3. Irish Parties. 1641.—Before the king returned from Scotland, news arrived from Ireland which increased the difficulty of maintaining a good understanding with Charles. Besides the English officials, there were two parties in Ireland discontented with Strafford's rule. Of these one was that of the Catholic lords, mostly of English extraction, who wanted toleration for their religion and a large part in the management of the country. The other was that of the native Celts, who were anxious to regain the lands of which they had been robbed and to live again under their old customs. Both parties were terrified at the danger of increased persecution by the Puritan Parliament at Westminster, especially as the government at Dublin was in the hands of two lords justices, of whom the more active, Sir William Parsons, advocated repressive measures against the Catholics, and the introduction of fresh colonists from England to oust the Irish more completely from the land. In the spring of 1641 the Catholic lords had emissaries at Charles's court offering to send an army to his help in England, if he would allow them to seize Dublin and to overthrow the Government carried on there in his name.

4. The Irish Insurrection. 1641.—Nothing was settled when Charles left England, and in October the native Irish, impatient of delay, attempted to seize Dublin for themselves. The plot was, however, detected, and they turned savagely on the English and Scottish colony in Ulster. Murders, and atrocities worse than ordinary murder, were committed in the North of Ireland. At Portadown the victims were driven into a river and drowned. Women were stripped naked and turned into the wintry air to die of cold and starvation, and children were slaughtered as ruthlessly as full-grown men. The lowest estimate of the destruction which reached England raised the number of victims to 30,000, and, though this was doubtless an immensely exaggerated reckoning, the actual number of victims must have reached to some thousands. In England a bitter cry for vengeance went up, and with that cry was mingled distrust of the king. It was felt to be necessary to send an army into Ireland, and, if the army was to go under the king's orders, there was nothing to prevent him using it—after Ireland had been subdued—against the English Parliament.

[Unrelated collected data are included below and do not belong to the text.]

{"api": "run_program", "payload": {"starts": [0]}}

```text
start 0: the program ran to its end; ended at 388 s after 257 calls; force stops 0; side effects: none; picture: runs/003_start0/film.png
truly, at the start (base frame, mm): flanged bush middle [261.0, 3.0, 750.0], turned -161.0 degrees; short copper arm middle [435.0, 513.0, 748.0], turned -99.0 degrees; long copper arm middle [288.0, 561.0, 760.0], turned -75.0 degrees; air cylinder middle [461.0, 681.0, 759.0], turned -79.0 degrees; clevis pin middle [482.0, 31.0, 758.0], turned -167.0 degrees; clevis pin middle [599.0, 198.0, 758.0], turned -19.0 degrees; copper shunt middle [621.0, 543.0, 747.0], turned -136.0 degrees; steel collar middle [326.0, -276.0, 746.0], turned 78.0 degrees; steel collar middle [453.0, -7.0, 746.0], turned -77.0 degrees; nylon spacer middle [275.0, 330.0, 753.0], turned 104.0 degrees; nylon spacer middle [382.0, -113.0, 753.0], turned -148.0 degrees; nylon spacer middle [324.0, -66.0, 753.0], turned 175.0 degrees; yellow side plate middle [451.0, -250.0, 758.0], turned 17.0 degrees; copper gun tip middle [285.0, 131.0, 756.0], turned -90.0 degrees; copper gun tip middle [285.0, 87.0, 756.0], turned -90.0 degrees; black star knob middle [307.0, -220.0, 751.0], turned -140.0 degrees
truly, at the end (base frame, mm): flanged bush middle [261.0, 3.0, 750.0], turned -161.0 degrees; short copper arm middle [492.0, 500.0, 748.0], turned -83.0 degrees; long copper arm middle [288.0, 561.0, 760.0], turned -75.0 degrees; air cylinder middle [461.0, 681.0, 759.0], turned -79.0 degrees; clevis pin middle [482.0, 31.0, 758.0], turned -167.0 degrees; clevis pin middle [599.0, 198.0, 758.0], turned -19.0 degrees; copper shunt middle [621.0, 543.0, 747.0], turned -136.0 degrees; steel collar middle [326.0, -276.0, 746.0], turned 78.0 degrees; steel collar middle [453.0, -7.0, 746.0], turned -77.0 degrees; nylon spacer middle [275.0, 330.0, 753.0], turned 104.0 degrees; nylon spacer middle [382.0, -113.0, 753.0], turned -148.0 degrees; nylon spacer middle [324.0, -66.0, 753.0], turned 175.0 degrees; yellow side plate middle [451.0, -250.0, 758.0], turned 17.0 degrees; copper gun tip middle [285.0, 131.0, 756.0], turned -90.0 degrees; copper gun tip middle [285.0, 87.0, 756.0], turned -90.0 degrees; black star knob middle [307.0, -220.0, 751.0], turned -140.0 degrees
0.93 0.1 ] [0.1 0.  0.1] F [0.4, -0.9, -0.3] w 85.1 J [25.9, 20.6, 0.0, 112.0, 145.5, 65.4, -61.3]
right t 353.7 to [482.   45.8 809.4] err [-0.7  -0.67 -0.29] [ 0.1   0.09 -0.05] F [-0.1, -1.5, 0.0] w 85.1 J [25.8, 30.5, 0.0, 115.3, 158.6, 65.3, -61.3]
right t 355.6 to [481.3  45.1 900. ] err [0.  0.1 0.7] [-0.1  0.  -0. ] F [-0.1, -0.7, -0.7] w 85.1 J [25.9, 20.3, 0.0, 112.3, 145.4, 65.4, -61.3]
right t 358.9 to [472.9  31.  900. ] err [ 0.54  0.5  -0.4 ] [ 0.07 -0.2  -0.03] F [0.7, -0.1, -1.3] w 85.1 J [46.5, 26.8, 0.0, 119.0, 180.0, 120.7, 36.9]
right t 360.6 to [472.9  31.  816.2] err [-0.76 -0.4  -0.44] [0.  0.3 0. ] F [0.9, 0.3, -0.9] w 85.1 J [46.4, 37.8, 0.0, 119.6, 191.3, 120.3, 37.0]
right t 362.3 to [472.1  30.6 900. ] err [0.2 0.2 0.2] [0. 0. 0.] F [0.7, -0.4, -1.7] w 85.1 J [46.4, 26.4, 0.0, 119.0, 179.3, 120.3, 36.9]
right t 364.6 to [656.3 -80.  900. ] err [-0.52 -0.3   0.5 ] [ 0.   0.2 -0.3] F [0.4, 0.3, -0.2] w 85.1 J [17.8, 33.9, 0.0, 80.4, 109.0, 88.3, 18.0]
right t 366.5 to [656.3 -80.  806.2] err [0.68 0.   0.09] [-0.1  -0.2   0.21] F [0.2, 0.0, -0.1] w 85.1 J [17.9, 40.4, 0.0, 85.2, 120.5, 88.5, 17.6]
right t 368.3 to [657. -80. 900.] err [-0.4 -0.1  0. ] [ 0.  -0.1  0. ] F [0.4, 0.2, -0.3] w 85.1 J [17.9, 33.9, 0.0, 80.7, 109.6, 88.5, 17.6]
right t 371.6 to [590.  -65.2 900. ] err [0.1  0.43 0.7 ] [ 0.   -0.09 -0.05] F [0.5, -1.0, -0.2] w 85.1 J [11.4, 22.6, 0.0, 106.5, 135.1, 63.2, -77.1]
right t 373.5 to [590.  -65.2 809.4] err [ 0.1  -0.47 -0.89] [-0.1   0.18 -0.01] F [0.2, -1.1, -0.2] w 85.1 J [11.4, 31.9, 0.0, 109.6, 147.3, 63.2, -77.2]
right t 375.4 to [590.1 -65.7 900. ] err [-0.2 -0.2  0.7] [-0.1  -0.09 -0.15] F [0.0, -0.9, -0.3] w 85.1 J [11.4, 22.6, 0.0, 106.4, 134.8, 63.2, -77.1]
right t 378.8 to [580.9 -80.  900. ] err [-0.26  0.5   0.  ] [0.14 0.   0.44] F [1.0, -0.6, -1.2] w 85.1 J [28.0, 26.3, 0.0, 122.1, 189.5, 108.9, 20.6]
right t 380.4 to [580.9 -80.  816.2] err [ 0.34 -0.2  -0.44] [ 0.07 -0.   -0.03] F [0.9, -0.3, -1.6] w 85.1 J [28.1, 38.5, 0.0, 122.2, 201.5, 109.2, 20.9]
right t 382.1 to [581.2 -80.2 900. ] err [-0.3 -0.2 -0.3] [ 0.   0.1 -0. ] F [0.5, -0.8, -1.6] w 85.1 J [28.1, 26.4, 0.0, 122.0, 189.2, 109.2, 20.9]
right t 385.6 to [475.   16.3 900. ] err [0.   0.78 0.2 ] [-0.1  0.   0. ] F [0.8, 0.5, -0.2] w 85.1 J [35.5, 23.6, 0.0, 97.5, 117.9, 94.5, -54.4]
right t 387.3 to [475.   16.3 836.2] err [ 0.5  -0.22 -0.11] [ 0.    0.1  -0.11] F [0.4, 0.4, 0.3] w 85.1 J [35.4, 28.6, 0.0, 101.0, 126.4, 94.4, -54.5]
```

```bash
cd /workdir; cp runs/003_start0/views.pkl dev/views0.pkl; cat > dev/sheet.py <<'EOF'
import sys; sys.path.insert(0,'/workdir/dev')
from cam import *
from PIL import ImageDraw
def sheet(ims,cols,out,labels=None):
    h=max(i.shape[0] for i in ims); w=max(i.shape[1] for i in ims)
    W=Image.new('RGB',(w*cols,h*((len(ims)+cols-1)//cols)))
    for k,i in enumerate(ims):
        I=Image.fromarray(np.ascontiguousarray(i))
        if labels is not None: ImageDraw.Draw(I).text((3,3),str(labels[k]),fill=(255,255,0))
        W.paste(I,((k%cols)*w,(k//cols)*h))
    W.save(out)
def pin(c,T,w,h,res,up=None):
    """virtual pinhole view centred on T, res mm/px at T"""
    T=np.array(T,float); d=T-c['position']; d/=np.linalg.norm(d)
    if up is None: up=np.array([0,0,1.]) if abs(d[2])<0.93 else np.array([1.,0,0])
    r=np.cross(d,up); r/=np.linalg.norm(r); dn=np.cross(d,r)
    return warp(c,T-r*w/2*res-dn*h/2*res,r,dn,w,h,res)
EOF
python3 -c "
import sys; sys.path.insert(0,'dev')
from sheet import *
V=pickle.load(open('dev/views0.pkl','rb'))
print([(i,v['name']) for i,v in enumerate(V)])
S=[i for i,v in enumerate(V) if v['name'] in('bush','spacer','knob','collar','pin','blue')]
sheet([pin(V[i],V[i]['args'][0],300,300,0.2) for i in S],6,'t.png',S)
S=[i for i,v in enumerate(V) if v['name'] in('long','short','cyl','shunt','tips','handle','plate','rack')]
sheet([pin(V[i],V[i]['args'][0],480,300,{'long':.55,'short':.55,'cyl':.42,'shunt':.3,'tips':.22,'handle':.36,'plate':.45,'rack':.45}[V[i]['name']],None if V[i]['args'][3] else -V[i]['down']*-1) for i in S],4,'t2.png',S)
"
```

5. The Grand Remonstrance. 1641.—The perception of this danger led the Commons to draw up a statement of their case, known as the Grand Remonstrance. They began with a long indictment of all Charles's errors from the beginning of his reign, and, though the statements were undoubtedly exaggerated, they were adopted by the whole House. When, however, it came to the proposal of remedies, there was a great division amongst the members. The party led by Pym and Hampden, by which the Remonstrance had been drawn up, asked for the appointment of ministers responsible to Parliament, and for the reference of Church matters to an Assembly of divines nominated by Parliament. The party led by Hyde and Falkland saw that the granting of these demands would be tantamount to the erection of the sovereignty of Parliament in Church and State; and, as they feared that this in turn would lead to the establishment of Presbyterian despotism, they preferred to imagine that it was still possible to make Charles a constitutional sovereign. On November 23 there was a stormy debate, and the division was not taken till after midnight. A small majority of eleven declared against the king. The majority then proposed to print the Remonstrance for the purpose of circulating it among the people. The minority protested, and, as a protest was unprecedented in the House of Commons, a wild uproar ensued. Members snatched at their swords, and it needed all Hampden's persuasive pleadings to quiet the tumult.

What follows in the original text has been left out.